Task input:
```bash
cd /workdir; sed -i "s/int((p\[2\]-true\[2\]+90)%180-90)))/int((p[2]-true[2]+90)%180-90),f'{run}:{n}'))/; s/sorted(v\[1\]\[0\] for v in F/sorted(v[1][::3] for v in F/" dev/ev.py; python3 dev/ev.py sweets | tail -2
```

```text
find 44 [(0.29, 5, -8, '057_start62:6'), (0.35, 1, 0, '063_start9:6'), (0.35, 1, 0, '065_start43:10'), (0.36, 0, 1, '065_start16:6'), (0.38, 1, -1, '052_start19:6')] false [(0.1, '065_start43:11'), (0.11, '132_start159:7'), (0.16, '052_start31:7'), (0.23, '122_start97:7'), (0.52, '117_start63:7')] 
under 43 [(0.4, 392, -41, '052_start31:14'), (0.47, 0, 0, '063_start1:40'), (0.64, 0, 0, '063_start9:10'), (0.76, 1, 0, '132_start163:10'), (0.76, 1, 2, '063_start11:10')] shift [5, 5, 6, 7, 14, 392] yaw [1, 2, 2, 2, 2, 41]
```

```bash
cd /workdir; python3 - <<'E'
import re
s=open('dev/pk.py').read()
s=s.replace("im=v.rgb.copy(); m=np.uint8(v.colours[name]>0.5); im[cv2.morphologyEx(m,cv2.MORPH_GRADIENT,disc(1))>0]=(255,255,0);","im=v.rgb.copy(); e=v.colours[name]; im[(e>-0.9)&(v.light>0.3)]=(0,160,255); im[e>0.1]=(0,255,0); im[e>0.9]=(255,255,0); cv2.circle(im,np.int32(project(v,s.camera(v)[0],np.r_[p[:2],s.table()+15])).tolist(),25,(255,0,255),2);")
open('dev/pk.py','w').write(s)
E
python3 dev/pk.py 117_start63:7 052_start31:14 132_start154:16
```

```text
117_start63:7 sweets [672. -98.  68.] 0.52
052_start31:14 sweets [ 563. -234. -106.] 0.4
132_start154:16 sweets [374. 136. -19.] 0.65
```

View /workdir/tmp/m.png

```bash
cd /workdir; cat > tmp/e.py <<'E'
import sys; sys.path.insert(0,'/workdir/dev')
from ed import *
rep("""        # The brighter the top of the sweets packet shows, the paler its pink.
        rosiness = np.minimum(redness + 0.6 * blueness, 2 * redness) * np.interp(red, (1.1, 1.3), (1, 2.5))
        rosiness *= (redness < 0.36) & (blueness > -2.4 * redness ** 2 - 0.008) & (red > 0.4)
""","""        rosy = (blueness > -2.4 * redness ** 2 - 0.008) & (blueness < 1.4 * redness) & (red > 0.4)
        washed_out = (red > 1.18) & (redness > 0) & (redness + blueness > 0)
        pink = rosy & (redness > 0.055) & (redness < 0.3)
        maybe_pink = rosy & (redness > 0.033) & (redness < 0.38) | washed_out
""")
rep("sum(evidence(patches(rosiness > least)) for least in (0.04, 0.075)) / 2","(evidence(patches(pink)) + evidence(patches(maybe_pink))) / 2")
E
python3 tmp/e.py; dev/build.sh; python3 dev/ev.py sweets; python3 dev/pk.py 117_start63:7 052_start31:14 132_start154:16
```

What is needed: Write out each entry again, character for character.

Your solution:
```bash
cd /workdir; sed -i "s/int((p\[2\]-true\[2\]+90)%180-90)))/int((p[2]-true[2]+90)%180-90),f'{run}:{n}'))/; s/sorted(v\[1\]\[0\] for v in F/sorted(v[1][::3] for v in F/" dev/ev.py; python3 dev/ev.py sweets | tail -2
```

```text
find 44 [(0.29, 5, -8, '057_start62:6'), (0.35, 1, 0, '063_start9:6'), (0.35, 1, 0, '065_start43:10'), (0.36, 0, 1, '065_start16:6'), (0.38, 1, -1, '052_start19:6')] false [(0.1, '065_start43:11'), (0.11, '132_start159:7'), (0.16, '052_start31:7'), (0.23, '122_start97:7'), (0.52, '117_start63:7')] 
under 43 [(0.4, 392, -41, '052_start31:14'), (0.47, 0, 0, '063_start1:40'), (0.64, 0, 0, '063_start9:10'), (0.76, 1, 0, '132_start163:10'), (0.76, 1, 2, '063_start11:10')] shift [5, 5, 6, 7, 14, 392] yaw [1, 2, 2, 2, 2, 41]
```

```bash
cd /workdir; python3 - <<'E'
import re
s=open('dev/pk.py').read()
s=s.replace("im=v.rgb.copy(); m=np.uint8(v.colours[name]>0.5); im[cv2.morphologyEx(m,cv2.MORPH_GRADIENT,disc(1))>0]=(255,255,0);","im=v.rgb.copy(); e=v.colours[name]; im[(e>-0.9)&(v.light>0.3)]=(0,160,255); im[e>0.1]=(0,255,0); im[e>0.9]=(255,255,0); cv2.circle(im,np.int32(project(v,s.camera(v)[0],np.r_[p[:2],s.table()+15])).tolist(),25,(255,0,255),2);")
open('dev/pk.py','w').write(s)
E
python3 dev/pk.py 117_start63:7 052_start31:14 132_start154:16
```

```text
117_start63:7 sweets [672. -98.  68.] 0.52
052_start31:14 sweets [ 563. -234. -106.] 0.4
132_start154:16 sweets [374. 136. -19.] 0.65
```

View /workdir/tmp/m.png

```bash
cd /workdir; cat > tmp/e.py <<'E'
import sys; sys.path.insert(0,'/workdir/dev')
from ed import *
rep("""        # The brighter the top of the sweets packet shows, the paler its pink.
        rosiness = np.minimum(redness + 0.6 * blueness, 2 * redness) * np.interp(red, (1.1, 1.3), (1, 2.5))
        rosiness *= (redness < 0.36) & (blueness > -2.4 * redness ** 2 - 0.008) & (red > 0.4)
""","""        rosy = (blueness > -2.4 * redness ** 2 - 0.008) & (blueness < 1.4 * redness) & (red > 0.4)
        washed_out = (red > 1.18) & (redness > 0) & (redness + blueness > 0)
        pink = rosy & (redness > 0.055) & (redness < 0.3)
        maybe_pink = rosy & (redness > 0.033) & (redness < 0.38) | washed_out
""")
rep("sum(evidence(patches(rosiness > least)) for least in (0.04, 0.075)) / 2","(evidence(patches(pink)) + evidence(patches(maybe_pink))) / 2")
E
python3 tmp/e.py; dev/build.sh; python3 dev/ev.py sweets; python3 dev/pk.py 117_start63:7 052_start31:14 132_start154:16
```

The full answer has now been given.